In the May 3, 2007 issue of “Economist” magazine there was an article entitled, “The Reinvention Test.” The article was about durable cities and pointed the reader to the idea that successful cities must expect to go through several rebirths over time. Enjoy a portion of the article and then respond to my musing at the end.
“CITIES are durable. Most last longer than the countries that surround them, or indeed any other human institutions. But some thrive, whereas others merely mark time (Cleveland, Minsk, Pyongyang), go into apparently long-term decline (Detroit, New Orleans, Venice) or disappear (Tenochtitlán, Tikal, Troy). What are the characteristics of a successful city? The short answer is good government and a flourishing economy. But such attributes may come and go in the life of a metropolis. In order to be continuously successful, a city has to be able to reinvent itself, perhaps several times.”
Harvard’s Edward Glaeser describes how Boston has done this three times—“in the early 19th century as the provider of seafaring human capital for a far-flung maritime trading and fishing empire, in the late 19th century as a factory town built on immigrant labour and Brahmin capital, and finally in the 20th century as a centre of the information economy.” On each occasion, human capital provided the secret to Boston’s rebirth.

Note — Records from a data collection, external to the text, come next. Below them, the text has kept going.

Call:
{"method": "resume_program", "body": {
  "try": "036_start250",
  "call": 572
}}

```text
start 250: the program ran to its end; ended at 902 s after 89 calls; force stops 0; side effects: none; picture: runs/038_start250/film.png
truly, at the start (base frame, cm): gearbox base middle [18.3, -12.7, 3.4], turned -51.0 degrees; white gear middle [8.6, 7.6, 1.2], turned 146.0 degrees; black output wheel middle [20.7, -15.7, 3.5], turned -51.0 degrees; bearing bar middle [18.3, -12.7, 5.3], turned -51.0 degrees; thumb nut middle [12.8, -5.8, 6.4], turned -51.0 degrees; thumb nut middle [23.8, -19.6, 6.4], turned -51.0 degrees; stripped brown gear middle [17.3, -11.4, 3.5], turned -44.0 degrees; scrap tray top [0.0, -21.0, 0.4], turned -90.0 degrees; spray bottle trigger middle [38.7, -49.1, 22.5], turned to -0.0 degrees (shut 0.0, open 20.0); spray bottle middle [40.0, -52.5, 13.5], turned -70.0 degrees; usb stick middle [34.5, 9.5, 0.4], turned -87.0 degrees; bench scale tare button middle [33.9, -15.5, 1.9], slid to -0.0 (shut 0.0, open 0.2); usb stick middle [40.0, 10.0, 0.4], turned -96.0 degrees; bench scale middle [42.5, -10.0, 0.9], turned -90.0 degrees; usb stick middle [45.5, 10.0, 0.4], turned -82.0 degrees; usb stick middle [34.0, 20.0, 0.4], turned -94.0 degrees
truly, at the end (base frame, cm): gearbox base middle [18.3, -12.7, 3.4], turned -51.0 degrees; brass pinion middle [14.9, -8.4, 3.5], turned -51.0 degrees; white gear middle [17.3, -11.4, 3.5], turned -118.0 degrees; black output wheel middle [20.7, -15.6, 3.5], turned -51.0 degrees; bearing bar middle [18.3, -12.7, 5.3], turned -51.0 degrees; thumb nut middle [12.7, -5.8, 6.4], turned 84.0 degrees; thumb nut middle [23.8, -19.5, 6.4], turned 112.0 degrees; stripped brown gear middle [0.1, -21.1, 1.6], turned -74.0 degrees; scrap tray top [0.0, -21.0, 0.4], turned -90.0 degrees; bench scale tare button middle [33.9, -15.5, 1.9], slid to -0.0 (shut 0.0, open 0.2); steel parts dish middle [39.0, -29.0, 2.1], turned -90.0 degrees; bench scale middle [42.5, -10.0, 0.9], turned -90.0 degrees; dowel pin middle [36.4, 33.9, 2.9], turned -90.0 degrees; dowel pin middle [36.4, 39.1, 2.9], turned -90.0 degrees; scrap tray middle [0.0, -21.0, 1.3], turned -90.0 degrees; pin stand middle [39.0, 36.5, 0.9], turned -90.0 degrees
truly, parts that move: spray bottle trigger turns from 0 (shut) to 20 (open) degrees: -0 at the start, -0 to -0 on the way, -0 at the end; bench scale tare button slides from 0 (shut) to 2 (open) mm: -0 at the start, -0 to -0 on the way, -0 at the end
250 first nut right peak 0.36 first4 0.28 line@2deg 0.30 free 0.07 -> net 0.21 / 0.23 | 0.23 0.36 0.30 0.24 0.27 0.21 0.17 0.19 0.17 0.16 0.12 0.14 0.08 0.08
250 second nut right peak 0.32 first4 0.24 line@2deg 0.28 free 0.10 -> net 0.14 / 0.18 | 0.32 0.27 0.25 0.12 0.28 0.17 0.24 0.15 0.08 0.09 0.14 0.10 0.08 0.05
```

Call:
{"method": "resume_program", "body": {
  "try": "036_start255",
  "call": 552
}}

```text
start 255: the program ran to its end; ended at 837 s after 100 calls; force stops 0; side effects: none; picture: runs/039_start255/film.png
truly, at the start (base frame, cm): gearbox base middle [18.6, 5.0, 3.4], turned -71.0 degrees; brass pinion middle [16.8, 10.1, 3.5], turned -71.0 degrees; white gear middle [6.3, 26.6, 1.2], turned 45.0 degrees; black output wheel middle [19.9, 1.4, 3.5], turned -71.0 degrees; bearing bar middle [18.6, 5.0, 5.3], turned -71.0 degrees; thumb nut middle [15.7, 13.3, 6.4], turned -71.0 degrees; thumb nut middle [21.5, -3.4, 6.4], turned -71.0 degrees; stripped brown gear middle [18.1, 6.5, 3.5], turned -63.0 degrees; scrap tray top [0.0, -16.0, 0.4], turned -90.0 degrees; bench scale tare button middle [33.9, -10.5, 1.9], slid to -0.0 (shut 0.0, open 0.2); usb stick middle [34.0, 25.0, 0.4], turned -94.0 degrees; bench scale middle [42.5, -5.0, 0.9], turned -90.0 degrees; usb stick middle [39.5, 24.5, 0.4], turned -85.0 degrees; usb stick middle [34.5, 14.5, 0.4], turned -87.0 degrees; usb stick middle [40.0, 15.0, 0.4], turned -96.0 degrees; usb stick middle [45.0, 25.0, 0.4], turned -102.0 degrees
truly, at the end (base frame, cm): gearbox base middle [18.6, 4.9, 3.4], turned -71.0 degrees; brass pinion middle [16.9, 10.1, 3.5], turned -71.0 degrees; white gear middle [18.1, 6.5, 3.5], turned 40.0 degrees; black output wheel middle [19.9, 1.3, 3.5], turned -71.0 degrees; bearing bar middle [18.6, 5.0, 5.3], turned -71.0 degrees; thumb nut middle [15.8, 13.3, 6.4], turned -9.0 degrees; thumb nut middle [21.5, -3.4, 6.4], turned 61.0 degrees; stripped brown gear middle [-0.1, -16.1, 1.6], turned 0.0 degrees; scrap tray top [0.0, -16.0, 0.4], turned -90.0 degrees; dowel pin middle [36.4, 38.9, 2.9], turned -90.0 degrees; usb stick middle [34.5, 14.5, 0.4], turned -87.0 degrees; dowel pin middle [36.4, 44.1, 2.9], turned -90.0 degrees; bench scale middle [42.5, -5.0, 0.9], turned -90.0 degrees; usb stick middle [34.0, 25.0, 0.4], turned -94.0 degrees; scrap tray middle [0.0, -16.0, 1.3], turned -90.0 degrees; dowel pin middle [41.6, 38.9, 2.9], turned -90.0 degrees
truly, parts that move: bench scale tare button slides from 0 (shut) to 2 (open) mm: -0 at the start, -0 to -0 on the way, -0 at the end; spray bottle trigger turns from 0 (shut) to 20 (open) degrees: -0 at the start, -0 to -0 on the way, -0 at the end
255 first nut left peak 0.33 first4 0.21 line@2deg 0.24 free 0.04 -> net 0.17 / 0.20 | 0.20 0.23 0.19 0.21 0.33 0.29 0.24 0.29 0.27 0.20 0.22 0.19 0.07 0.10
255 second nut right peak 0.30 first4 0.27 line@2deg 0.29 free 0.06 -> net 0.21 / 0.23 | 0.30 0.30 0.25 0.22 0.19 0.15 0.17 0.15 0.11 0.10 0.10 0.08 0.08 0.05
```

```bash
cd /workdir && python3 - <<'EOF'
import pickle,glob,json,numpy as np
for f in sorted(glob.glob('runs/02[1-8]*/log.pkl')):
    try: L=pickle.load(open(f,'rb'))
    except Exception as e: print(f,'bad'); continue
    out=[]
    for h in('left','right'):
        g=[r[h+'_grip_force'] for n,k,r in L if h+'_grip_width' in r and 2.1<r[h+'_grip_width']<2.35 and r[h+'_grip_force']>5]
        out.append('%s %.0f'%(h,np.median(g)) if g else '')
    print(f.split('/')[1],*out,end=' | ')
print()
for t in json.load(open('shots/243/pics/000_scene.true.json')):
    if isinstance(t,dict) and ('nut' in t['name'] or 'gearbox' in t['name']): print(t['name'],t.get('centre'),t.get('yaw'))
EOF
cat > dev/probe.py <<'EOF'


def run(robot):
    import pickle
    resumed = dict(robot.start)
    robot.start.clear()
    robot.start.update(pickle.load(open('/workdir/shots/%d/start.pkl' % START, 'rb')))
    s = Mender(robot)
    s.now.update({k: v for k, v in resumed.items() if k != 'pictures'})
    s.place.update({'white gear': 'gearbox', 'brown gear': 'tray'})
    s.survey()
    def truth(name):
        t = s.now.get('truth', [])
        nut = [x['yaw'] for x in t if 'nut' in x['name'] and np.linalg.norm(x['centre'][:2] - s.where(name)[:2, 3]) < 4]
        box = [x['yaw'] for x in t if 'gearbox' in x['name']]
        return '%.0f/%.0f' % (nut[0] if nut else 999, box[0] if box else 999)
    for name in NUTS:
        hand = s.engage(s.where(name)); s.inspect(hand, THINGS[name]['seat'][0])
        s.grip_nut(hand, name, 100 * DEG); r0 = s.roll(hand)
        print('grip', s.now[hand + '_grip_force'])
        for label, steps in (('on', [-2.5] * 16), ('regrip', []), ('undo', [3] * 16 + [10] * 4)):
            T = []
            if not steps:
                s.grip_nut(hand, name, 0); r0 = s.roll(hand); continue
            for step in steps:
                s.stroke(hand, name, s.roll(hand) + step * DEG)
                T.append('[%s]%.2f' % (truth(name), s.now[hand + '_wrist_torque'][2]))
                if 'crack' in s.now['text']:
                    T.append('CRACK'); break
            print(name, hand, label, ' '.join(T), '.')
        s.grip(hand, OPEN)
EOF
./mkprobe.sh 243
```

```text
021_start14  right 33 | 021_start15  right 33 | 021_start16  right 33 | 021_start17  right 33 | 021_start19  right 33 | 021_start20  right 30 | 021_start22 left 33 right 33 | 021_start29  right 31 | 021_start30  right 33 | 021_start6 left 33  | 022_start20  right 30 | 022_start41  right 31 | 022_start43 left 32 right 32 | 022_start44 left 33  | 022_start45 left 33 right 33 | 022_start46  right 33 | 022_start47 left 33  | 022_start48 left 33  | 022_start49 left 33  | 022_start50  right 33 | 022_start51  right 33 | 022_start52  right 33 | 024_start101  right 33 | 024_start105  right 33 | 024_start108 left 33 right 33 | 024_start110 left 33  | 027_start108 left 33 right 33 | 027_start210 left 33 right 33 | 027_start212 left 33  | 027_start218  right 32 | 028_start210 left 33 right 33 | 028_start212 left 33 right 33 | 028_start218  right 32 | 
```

A strong base of skilled workers, writes Mr Glaeser, has been a source of long-run urban health.
Education was important from the first in Boston. But Mr Glaeser draws attention to other characteristics of the city that were present even in colonial times. It had a strong set of community organisations, because of its church structure, and something like the rule of law. It also had a tradition of “democratic egalitarianism”.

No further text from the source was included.